You're absolutely right that payroll taxes, not the taxes Bush cut, fund Social Security. But I don't think it's irrelevant. Your side of the debate talks a lot about 2018 (2017, sorry), when benefits paid out will be less than payroll taxes taken in. If the excess regressive payroll taxes collected from 1983 through 2017 were saved rather than used to mask deficits caused in part by tax cuts for the rich, then this date wouldn't be much of a problem, but it's now an issue because of that.

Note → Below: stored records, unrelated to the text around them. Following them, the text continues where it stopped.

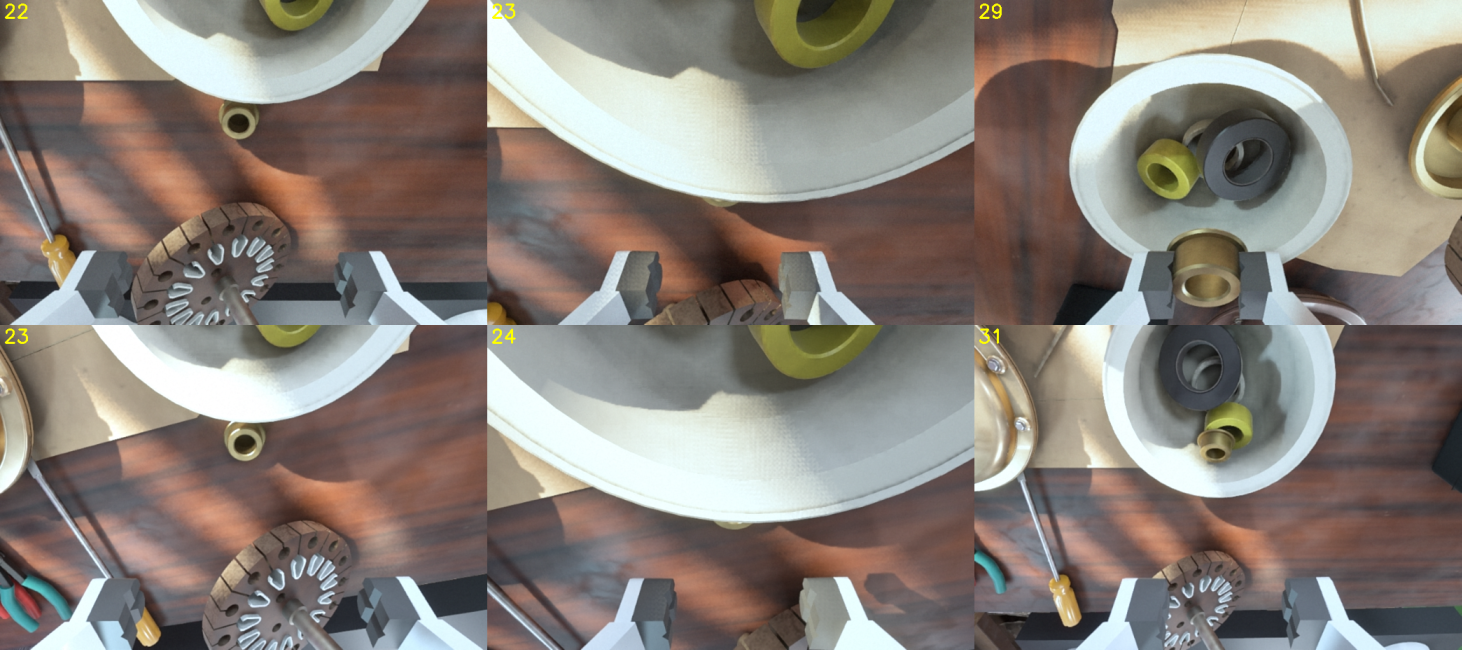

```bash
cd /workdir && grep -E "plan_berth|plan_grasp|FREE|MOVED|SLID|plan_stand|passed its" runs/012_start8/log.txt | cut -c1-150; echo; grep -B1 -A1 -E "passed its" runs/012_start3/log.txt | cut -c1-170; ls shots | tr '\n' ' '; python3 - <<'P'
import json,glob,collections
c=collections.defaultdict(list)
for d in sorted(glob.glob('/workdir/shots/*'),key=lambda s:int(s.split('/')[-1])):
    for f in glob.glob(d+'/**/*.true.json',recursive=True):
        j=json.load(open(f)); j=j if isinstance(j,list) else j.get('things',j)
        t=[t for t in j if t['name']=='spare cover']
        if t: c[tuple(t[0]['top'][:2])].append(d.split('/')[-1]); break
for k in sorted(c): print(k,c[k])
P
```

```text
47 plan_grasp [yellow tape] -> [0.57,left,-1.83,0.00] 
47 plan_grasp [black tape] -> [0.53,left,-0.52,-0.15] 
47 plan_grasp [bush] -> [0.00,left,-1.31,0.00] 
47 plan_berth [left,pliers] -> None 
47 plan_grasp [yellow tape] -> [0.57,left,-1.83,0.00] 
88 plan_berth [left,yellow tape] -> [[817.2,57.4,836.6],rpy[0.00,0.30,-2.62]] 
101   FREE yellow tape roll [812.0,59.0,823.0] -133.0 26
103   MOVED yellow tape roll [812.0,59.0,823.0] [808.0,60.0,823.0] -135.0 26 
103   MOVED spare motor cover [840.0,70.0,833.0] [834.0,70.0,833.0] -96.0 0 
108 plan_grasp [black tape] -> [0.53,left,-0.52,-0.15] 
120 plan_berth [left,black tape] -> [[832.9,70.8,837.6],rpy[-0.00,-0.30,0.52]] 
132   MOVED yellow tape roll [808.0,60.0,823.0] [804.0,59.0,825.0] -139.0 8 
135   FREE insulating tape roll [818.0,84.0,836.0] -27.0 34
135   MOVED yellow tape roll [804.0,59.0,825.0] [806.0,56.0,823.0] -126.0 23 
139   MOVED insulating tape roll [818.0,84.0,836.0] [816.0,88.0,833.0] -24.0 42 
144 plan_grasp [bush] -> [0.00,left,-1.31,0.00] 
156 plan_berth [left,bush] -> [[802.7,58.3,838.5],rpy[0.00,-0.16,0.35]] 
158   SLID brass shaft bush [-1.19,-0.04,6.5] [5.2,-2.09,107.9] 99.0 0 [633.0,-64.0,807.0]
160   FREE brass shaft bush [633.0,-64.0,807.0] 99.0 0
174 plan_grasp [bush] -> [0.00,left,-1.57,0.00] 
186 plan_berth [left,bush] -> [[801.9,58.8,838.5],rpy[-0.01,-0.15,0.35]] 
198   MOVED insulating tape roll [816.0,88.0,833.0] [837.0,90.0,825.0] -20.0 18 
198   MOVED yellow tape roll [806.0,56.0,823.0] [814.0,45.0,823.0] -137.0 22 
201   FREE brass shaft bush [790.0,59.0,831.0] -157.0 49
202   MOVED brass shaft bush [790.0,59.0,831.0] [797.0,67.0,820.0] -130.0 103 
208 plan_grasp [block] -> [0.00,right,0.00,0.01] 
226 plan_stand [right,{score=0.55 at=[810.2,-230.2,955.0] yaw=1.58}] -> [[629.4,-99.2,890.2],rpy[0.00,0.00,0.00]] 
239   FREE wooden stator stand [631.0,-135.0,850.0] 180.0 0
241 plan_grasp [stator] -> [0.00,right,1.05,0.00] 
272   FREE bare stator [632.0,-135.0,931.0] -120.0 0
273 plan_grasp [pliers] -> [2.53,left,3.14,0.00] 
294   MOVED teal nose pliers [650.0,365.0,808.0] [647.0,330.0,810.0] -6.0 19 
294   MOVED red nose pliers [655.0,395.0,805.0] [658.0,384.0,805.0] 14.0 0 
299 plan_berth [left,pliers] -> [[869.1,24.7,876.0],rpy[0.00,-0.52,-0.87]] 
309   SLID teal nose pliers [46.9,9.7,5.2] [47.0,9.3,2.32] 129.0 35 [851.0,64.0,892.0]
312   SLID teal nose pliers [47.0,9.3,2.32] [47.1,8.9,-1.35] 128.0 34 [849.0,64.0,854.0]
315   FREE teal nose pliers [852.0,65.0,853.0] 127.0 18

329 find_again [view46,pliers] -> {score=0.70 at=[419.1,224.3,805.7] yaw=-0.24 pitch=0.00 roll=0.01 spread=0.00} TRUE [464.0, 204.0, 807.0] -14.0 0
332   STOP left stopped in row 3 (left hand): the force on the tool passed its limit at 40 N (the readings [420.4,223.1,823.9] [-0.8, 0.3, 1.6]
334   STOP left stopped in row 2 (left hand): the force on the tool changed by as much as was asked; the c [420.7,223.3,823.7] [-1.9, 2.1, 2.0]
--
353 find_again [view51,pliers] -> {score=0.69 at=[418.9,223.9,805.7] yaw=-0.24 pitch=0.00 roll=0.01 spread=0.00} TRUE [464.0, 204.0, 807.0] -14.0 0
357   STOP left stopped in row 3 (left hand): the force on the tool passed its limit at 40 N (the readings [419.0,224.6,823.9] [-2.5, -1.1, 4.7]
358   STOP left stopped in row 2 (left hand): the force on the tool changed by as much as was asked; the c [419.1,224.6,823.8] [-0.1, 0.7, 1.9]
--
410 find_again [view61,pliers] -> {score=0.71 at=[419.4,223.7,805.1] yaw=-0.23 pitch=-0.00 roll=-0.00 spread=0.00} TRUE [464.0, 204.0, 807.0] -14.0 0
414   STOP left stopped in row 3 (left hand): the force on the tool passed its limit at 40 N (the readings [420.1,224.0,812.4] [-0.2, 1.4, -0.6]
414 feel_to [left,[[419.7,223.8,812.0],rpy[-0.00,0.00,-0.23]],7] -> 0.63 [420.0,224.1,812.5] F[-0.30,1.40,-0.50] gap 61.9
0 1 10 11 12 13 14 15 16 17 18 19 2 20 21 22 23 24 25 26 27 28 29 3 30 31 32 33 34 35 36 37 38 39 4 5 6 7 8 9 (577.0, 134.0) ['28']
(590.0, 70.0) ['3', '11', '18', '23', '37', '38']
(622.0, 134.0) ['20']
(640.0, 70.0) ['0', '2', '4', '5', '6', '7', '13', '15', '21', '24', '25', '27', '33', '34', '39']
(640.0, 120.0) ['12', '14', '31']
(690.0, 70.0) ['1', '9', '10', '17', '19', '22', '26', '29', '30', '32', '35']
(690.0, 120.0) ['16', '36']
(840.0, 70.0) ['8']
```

Even putting that issue aside, as long as we're fashioning proposals to remake Social Security, why not consider switching to a different taxation formula? I was responding to your request for Social Security funding solutions. If diversion of payroll taxes to private (or personal, whatever) accounts is on the table, I don't see why we can't rethink the payroll tax as the sole funding mechanism for Social Security.

 
At 1:38 AM, Blogger Greg said...

The $11.1 trillion figure is the estimate needed to fully fund Social Security, with its current benefit levels, forever, given best estimates about future mortality and population growth. Fully funded pensions do have to make these types of calculations for the indefinite time frame.

Far enough in the future, present values of amounts are trivial. But that's when you're trying to estimate the mismatch in a fully funded pension plan. In the case of Social Security, when you're trying just to fund the system through a set date, leaving nothing left in the system for future loss, that's a significant difference. ($7 trillion, or so.)

I do not think we should fund Social Security out of general revenues on a going-forward basis. It would radically transform the program from a national pension system to just another welfare program, and I think the consequences would be dire. However, I am willing to consider a temporary funding of shortfalls for a transformation of the system involving inviolable personal accounts.